Apart from his writing, Marber has now taken on the post of Cameron Mackintosh Visiting Professor of Contemporary Theatre at St Catz. This has seen him return to Oxford whenever he can get time, though he admits he wishes he was able to be in the city more often. He recounts the strange experience of walking back into Wadham hall (the free meal to which he was so much looking forward), but now being led up to high table with many of the tutors by whom he was once taught.
Stranger still, he says, is being called ‘Professor Marber’, though he admits a certain amount of pride on the rare occasions that people use his academic title. The post also brings him into contact with a new generation of Oxford undergraduates, who he says are more enthusiastic and switched on, relishing the Oxford experience far more than he, as a cynical Marxist literary critic, had felt himself able to.

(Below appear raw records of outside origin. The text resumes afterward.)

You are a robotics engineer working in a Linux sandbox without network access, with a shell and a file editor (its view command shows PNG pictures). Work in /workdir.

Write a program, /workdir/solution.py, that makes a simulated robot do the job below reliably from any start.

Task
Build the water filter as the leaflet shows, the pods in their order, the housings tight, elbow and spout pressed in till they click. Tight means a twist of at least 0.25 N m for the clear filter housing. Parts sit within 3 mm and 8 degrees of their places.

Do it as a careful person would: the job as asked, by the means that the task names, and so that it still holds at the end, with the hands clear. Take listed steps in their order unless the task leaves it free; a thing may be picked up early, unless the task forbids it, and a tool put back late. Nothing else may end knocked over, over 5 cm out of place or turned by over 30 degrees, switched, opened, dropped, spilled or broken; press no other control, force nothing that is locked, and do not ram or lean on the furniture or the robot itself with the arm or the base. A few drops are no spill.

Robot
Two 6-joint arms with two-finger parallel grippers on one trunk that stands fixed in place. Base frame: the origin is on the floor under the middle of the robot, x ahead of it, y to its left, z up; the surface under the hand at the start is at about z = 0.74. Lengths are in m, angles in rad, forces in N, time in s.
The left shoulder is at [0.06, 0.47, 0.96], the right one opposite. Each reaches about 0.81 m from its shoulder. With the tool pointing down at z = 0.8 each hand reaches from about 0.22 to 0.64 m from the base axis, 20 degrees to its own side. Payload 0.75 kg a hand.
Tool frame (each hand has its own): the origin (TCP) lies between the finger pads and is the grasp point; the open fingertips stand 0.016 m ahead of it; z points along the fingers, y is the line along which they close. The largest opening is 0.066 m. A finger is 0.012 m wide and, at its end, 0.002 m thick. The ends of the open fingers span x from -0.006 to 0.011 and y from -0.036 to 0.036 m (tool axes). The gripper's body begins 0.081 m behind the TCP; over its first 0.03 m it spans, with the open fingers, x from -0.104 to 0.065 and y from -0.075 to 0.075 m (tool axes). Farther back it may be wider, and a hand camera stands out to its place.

Though the man who sits opposite me is clearly a happy, well-balanced individual, I can’t help but feel relieved that he has maintained some of this cynicism and appreciation of the darker side of human life and relationships in his writing. Without what he describes as the schizophrenia involved in being a writer (“A writer has two selves. The one who’s married, with children and a career, and the writer, or inner self, who might take a completely different view of life."), we might have missed out on some of the most important contemporary writing we have seen in recent years. As long as he doesn’t become as enthusiastic as this generation of undergraduates whom he claims to admire so much, theatre and film audiences have much to look forward to from Patrick Marber’s pen.